Homicides by Gender
We Americans sure do like women who kill. That is, we like to watch them and read about them.
It’s not just a recent phenomenon. A century before Casey Anthony and Jodi Arias delivered ratings for HLN, the story of Belle Gunness, a Norwegian-American who killed her suitors, husbands, and even her own offspring, sold fanciful paperbacks for enterprising publishers.
Genuine evil. Forensic Files has brought us many a memorable modern-day murderess, including Stacey Castor (“Freeze Framed”), who poisoned her husband and then tried to blame the crime on her daughter. And Sharon Zachary (“Prints Among Thieves”), who beat to death the old man she was paid to take care of; she was in his will and couldn’t wait. Sixteen-year-old Idaho resident Sarah Johnson (“Disrobed”), who shot her parents to silence their objections over her relationship with an older boy, was another memorable one.
And Dante Sutorius (the subject of a recent blog post), the newlywed who seemed charming until she got greedy and executed her husband for life insurance money, made a colorful subject for “A Second Shot at Love.”
Not that the media coverage these types of crimes receive has ever fooled viewers into thinking that women are going berserk out there, mowing down anyone standing in the way of their ambitions. Most homicides are committed by men. But I got curious about exactly how the numbers break down by gender.
Below, the results of a little research.
Relative trouble. Only 20 percent of people who killed family members were female, according to the most recent (2005) numbers from the U.S. Bureau of Justice Statistics.
Narrowing it down to spouse murderers, women committed just 17 percent of those crimes. Of those Americans who killed a boyfriend or girlfriend, women were slightly more heavily represented, at 25 percent. Most spouse murderers — of either gender — were over 35 years of age. (Maybe it takes a while to build up homicidal fury.)
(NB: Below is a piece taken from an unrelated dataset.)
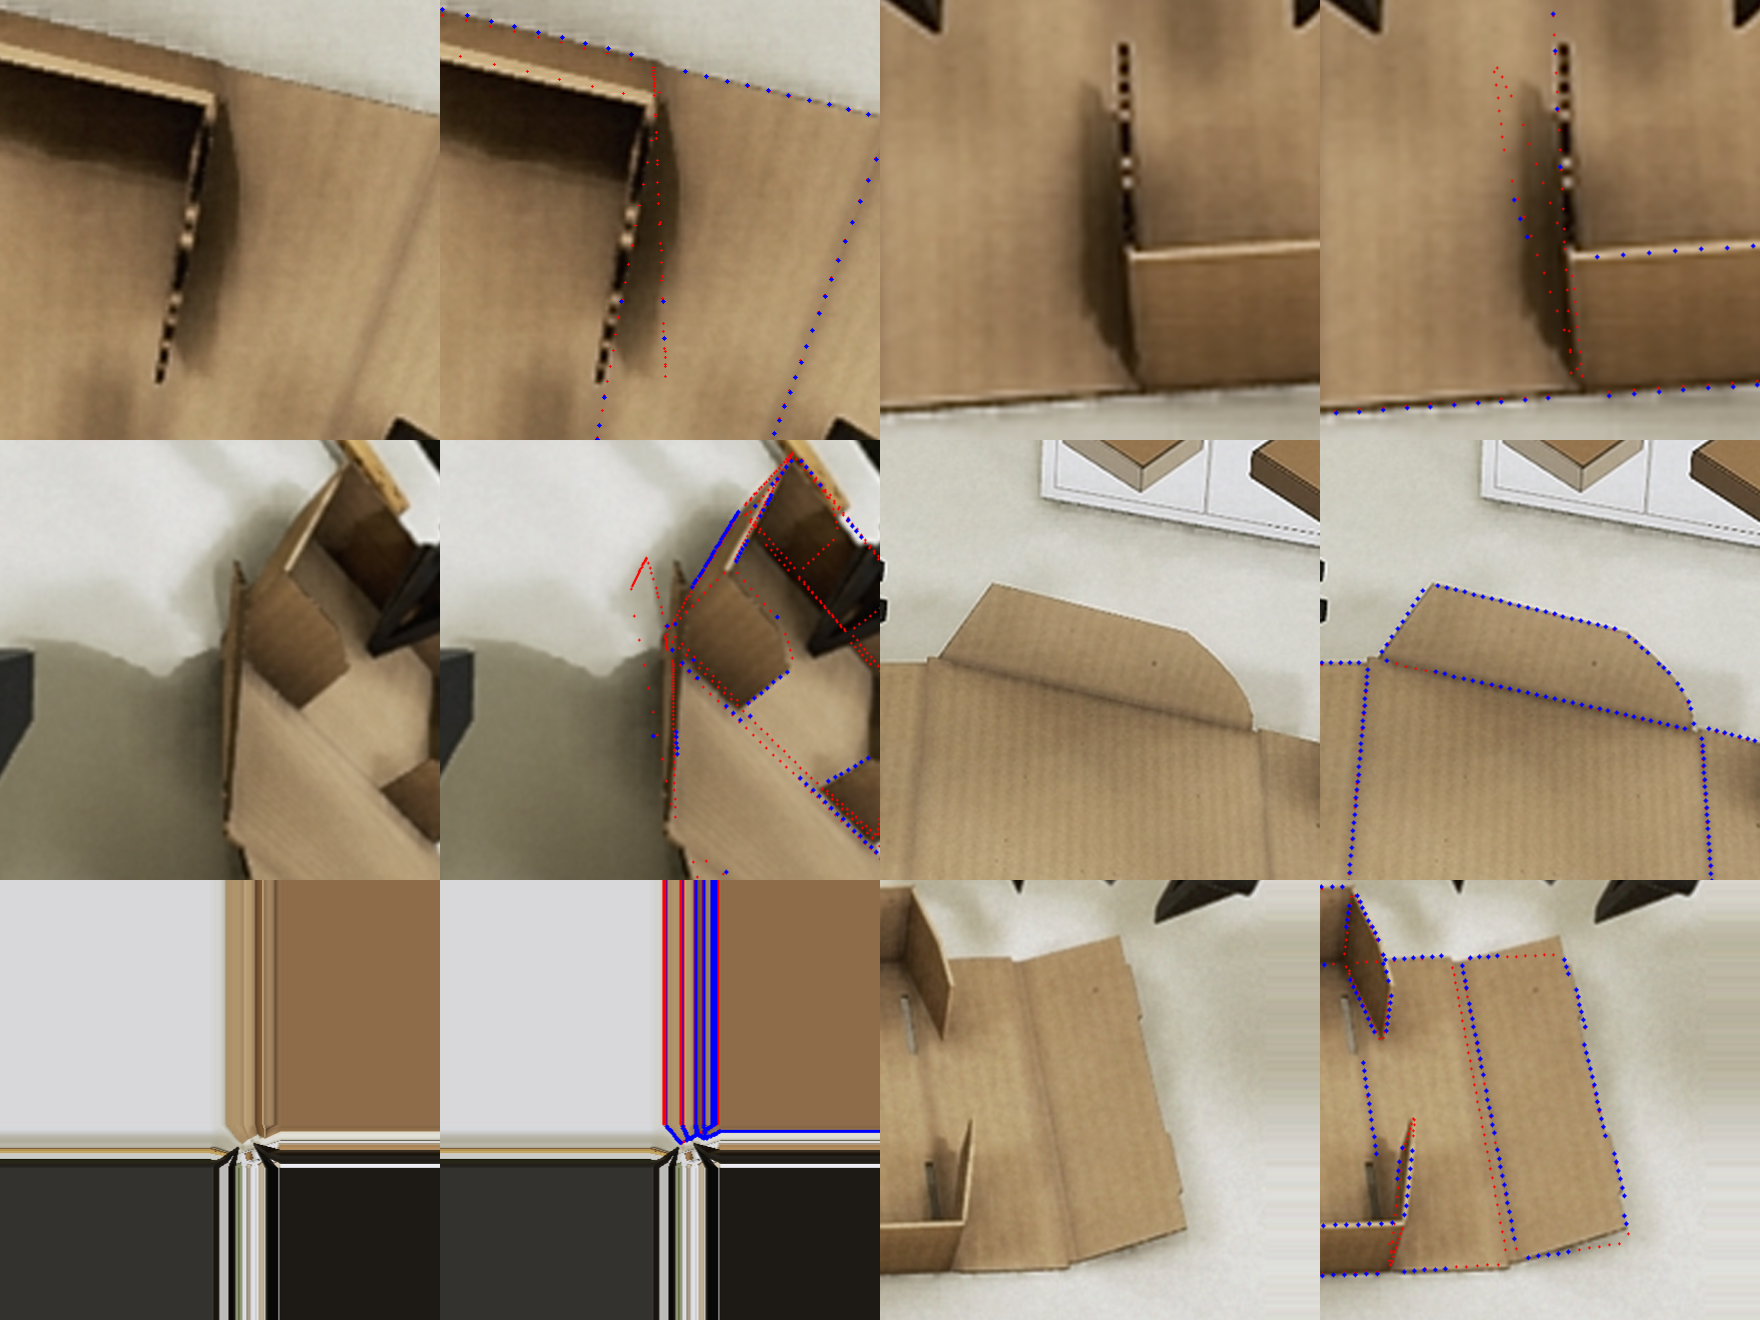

Men committed 90 percent of murders overall — that is, any homicides, regardless of whether the victim was a stranger, acquaintance, friend, love interest, or spouse.
Getting quantitative. Recent statistics on male vs. female convictions for spouse homicide were hard to come by, but a 1995 BJS study of cases in the 75 most heavily populated U.S. counties reported that women were five times more likely to beat murder raps. Juries acquitted 31 percent of wives, but only 6 percent of husbands.